Friday, June 26, 2009
Amongst the messy history of Australian Rock and Roll it’s rare to find a band who get to the point and nail that point all the way the fuck home as convincingly as The Dacios; clarity, volume, ferocity, a hard-earned swagger and a complete absence of posing or conforming.
If The Dacios did give a shit about ‘making it’ or proving something they wouldn’t have waited four years to make this 7-track album, despite the rousing and numerous gigs that have built them a small following around Melbourne. Not to mention the core members’ previous incarnation in the Bikinikill-upstaging Little Ugly Girls. The irony here is that it’s taken the band this long to sound this fresh and effortless but they haven’t been wasting time; they’ve been distilling.
Monkeys Blood finds The Dacios sounding as if a young Jason Spaceman had drunk beer instead of taken drugs, replaced an orchestra with a pissed-off Patti Smith and got to the point. If the point of rock is riff and attitude, then Monkey’s Blood steamrolls any competitors, finding the core of both and bringing it to you at a volume and brevity that’s formidable. Yes Linda J howls, but she howls lyrics like “I’ll make you shake and you shiver / Gonna see you in hell / Said the girl in the mirror” as well as building characters and stories like opening track Liberty’s Lovers, which indicate a poet’s attention to detail.

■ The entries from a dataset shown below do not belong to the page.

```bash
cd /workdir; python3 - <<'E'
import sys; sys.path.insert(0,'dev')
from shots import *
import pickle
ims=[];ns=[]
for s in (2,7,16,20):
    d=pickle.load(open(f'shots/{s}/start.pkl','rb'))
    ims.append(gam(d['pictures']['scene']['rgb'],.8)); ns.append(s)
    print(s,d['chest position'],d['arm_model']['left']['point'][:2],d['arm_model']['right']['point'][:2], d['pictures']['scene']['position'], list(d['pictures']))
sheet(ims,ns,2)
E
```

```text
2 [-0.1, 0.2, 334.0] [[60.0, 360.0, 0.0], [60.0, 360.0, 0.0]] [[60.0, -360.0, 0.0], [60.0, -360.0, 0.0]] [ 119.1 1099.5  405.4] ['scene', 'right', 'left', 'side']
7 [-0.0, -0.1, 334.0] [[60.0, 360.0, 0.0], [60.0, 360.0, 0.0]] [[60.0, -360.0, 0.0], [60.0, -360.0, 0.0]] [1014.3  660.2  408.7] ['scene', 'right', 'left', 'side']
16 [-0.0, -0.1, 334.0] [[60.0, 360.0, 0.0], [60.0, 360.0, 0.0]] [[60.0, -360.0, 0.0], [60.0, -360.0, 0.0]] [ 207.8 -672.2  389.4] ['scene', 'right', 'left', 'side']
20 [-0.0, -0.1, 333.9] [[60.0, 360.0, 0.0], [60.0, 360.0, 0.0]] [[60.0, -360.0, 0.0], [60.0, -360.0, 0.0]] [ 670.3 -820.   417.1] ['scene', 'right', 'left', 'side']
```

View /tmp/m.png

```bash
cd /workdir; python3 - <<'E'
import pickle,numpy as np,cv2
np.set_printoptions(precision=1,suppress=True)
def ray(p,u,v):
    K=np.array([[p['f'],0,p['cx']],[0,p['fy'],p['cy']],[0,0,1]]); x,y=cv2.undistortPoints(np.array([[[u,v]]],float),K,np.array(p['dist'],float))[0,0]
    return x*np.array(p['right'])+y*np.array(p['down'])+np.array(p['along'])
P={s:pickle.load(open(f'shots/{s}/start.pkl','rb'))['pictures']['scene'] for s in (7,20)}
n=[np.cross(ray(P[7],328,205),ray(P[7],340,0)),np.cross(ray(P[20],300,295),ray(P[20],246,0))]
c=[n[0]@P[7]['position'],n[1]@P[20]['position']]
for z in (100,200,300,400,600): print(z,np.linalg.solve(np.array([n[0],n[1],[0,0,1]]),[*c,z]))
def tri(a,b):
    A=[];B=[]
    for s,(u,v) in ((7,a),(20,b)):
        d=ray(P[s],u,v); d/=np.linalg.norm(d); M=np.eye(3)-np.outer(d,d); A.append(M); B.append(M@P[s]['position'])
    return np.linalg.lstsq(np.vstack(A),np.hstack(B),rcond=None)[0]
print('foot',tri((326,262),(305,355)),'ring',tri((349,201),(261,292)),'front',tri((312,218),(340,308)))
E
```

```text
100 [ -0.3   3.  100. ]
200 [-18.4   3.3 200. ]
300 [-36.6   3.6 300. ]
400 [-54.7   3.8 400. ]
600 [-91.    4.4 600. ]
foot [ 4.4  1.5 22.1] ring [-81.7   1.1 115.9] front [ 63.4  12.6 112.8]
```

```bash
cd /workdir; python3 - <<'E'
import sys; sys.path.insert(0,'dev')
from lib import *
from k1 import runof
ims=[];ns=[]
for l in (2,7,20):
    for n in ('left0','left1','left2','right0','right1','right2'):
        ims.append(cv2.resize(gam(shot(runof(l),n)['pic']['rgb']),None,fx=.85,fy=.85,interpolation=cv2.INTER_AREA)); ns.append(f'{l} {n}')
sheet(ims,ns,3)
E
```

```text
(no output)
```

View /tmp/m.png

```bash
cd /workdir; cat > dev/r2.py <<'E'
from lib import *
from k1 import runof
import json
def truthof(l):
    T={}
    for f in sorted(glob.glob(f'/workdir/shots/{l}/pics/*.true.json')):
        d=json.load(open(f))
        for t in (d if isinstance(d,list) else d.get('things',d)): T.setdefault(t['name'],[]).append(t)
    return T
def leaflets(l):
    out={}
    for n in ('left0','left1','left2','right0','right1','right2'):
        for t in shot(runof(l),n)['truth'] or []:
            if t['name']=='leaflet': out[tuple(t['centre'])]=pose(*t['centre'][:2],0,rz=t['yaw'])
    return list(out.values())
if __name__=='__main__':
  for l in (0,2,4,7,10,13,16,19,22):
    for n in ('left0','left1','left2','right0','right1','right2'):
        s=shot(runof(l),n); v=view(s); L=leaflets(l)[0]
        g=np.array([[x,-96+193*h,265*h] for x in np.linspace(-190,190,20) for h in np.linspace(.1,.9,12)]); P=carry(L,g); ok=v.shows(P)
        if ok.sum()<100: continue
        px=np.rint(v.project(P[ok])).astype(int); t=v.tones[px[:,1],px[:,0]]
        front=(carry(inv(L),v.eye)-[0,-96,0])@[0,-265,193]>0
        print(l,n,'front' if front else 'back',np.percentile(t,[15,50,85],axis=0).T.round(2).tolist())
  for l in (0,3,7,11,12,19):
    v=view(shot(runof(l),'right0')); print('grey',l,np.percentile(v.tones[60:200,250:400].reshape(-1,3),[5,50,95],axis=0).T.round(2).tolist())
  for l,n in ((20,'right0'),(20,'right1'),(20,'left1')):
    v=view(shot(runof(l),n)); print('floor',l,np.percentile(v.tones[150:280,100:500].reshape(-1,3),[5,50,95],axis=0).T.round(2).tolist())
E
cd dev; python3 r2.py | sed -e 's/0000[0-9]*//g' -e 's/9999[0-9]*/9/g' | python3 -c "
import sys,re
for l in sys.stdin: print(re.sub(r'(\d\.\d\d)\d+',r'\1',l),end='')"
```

The sureness of the band’s playing and its execution of these songs is likely to be inspiring envy in lesser bands that wouldn’t want to know it takes fraternal bonds and a lot of rehearsals to sound this good. It’s hard to overstate the impact of Linda J’s vocals, their clarity, depth and versatility inherent in the quieter parts as much as outbursts like Grey Machine and Monica.
Being a killer album by a bunch of promo-shy Tasmanians it’s no surprise to find The Nation Blue’s Tom Lyngcoln pushing this behemoth of a band to your attention via his Solar/Sonar label. Seven tracks may seem a poor payoff for this long playing pubs and jamming, but when it’s these seven songs, you can forgive them for anything. In a fair world, The Dacios would be opening for another fraternal riff machine, AC/DC.
By taking that apostrophe out of the title, you get more blood. Less is more.